I haven’t seen the Galaxy film but have seen the first one and sadly agree with the critics. Found it near unwatchable and closer to the death of cinema than its revitalisation – and I’m a big Nintendo fan. If you’d told me in 2017, playing Zelda: Breath Of The Wild and Super Mario Odessey, games that seem to fundamentally understand the appeal of exploring virtual worlds in a creative way, that 10 years later Nintendo would jump on cultural brain rot bandwagon… well disappointed wouldn’t cover it.

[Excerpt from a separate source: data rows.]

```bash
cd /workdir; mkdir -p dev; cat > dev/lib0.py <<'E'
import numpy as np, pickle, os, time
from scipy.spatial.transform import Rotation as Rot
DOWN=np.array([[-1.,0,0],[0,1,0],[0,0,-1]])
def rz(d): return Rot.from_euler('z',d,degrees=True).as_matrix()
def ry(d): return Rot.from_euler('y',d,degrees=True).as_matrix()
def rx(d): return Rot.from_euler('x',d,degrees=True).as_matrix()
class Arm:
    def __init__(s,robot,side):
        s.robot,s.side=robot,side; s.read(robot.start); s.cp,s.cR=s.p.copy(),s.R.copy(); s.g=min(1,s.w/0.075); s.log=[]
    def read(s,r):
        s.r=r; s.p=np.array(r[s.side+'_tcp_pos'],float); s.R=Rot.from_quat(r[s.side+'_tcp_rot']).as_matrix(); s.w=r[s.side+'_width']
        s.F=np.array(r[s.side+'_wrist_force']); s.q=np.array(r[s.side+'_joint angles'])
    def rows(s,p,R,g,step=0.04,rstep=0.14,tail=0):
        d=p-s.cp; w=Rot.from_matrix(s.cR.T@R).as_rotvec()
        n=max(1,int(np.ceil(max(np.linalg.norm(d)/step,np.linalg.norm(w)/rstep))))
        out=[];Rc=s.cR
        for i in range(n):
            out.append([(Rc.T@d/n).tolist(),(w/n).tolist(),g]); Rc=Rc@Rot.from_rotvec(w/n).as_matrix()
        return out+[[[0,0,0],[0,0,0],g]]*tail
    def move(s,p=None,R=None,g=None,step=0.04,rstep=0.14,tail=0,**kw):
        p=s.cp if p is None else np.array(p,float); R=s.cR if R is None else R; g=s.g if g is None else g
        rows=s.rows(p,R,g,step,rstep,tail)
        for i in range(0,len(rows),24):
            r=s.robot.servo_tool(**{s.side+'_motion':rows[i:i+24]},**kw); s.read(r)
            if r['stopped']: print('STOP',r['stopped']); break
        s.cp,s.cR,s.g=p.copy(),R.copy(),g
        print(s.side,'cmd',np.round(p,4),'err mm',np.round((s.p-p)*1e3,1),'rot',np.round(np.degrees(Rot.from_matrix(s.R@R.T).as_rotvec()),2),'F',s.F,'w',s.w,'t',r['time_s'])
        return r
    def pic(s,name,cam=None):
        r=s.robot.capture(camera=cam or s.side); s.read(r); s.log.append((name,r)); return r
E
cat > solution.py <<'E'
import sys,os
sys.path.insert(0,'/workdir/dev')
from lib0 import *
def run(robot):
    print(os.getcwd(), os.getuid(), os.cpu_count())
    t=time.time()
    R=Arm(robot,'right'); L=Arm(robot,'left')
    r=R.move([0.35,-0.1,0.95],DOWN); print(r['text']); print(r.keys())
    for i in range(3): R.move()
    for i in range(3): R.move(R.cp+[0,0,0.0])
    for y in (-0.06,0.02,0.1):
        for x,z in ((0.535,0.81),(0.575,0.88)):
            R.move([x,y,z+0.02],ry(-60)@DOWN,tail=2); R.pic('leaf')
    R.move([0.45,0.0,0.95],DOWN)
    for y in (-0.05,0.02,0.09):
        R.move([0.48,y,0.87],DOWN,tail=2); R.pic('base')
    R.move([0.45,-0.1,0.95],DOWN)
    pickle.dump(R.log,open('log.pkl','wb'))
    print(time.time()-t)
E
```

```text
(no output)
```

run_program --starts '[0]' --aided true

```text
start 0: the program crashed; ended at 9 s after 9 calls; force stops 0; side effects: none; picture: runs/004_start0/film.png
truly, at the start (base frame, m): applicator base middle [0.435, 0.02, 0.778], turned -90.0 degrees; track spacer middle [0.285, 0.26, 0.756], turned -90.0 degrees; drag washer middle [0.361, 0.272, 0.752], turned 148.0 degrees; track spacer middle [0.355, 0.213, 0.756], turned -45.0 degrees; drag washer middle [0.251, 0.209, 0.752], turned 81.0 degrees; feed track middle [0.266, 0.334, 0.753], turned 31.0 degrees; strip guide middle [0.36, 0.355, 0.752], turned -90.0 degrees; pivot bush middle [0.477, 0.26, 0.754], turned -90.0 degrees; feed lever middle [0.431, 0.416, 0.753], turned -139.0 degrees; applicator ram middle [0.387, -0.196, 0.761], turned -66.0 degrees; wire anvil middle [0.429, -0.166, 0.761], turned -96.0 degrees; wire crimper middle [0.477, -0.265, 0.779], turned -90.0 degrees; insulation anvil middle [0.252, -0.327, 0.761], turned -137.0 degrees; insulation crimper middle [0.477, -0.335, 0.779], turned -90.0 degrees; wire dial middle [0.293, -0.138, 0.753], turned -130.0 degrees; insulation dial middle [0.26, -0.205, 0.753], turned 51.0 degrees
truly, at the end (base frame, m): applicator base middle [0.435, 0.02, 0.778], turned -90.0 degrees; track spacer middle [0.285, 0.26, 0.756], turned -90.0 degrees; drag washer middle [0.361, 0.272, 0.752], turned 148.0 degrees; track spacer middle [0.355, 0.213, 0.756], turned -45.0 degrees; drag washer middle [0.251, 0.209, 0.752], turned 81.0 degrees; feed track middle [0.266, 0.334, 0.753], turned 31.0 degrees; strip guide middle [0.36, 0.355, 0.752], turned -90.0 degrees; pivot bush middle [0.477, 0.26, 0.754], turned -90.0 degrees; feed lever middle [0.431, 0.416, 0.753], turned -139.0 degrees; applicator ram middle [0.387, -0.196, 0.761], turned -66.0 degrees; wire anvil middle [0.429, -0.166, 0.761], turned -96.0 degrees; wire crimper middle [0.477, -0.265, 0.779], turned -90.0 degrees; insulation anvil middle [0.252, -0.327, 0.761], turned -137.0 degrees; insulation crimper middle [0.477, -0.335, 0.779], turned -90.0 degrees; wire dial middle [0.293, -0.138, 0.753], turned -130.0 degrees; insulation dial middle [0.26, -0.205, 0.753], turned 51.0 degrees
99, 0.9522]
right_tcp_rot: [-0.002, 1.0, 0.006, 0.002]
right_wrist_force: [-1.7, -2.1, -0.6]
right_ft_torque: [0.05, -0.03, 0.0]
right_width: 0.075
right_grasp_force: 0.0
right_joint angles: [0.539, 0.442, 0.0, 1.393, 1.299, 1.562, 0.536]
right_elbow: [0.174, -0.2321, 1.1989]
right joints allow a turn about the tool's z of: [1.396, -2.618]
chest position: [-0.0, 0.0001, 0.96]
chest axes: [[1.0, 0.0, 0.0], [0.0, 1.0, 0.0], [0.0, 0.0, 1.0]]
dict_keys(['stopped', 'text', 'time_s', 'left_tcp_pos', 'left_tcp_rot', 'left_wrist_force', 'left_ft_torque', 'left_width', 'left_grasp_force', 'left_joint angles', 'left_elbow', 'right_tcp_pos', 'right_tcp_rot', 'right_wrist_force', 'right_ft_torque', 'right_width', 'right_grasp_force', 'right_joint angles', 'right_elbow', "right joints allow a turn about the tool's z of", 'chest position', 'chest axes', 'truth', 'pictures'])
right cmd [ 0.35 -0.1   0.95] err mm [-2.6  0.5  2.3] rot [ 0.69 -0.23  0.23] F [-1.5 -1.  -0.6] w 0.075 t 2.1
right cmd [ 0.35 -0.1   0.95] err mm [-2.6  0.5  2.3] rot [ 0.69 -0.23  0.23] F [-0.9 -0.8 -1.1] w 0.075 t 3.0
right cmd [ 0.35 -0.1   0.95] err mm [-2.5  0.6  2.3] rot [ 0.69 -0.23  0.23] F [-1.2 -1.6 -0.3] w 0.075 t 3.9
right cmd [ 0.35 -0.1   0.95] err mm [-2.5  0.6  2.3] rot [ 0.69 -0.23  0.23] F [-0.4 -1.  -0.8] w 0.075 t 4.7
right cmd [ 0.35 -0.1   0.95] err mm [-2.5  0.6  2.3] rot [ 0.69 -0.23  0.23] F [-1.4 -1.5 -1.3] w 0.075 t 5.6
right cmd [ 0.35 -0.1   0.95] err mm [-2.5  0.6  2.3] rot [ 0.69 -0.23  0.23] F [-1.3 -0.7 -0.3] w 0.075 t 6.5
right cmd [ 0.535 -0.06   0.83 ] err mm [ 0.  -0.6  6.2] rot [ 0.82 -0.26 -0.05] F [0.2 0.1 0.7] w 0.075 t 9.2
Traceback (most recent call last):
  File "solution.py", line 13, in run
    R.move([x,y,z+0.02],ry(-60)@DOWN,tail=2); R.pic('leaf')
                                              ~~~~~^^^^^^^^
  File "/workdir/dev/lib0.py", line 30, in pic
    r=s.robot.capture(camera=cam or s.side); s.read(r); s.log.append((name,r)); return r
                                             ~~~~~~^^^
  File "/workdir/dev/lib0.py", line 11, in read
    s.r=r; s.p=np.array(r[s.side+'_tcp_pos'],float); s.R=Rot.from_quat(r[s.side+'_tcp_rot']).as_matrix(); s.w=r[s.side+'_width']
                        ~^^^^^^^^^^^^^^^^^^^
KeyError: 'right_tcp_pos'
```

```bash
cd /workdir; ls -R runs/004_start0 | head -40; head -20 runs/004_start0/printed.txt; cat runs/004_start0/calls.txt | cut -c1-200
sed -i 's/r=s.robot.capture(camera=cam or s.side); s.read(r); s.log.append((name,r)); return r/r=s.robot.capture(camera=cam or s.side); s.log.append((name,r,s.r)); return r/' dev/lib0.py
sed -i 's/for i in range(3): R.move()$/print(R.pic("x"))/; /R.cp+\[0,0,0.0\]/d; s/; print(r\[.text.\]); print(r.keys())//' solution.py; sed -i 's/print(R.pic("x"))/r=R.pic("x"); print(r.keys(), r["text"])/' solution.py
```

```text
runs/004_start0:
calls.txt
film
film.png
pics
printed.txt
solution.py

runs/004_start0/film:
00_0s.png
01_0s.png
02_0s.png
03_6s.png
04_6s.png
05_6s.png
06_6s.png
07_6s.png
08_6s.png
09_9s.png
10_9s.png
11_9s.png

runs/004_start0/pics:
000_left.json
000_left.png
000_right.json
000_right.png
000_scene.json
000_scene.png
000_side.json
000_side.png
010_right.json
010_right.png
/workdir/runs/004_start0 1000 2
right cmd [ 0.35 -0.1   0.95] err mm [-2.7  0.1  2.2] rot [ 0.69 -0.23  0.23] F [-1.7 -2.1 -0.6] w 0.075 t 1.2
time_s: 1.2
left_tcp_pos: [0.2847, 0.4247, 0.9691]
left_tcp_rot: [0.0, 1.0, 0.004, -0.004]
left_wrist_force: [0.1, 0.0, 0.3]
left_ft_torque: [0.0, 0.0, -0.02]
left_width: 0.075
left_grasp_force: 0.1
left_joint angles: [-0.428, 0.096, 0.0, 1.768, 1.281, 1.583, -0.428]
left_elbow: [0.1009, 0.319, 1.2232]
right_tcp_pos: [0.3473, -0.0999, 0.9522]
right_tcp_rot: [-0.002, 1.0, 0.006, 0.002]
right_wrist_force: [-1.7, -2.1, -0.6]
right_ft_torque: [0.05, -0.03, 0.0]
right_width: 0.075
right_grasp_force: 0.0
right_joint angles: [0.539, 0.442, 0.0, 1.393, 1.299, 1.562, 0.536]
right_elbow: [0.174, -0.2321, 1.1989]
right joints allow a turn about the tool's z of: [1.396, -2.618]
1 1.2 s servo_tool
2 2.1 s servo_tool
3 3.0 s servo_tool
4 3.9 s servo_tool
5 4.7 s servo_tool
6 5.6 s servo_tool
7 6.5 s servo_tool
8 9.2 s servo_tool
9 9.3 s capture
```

We are getting a lot of video game movies now, and I’m just hoping that following the success of Mario and Minecraft producers haven’t given up trying to craft anything that resembles an actual film. Though the trailers for the latest Mortal Kombat and Street Fighter suggest they have. Do audiences for these things really just want to clap like seals waiting for fish at ‘recognisable things’? Even Fallout stumbles into that trap. Heaven forbid an actual artist crafts a great story around these things that might not please everyone, when did we become so culturally conservative?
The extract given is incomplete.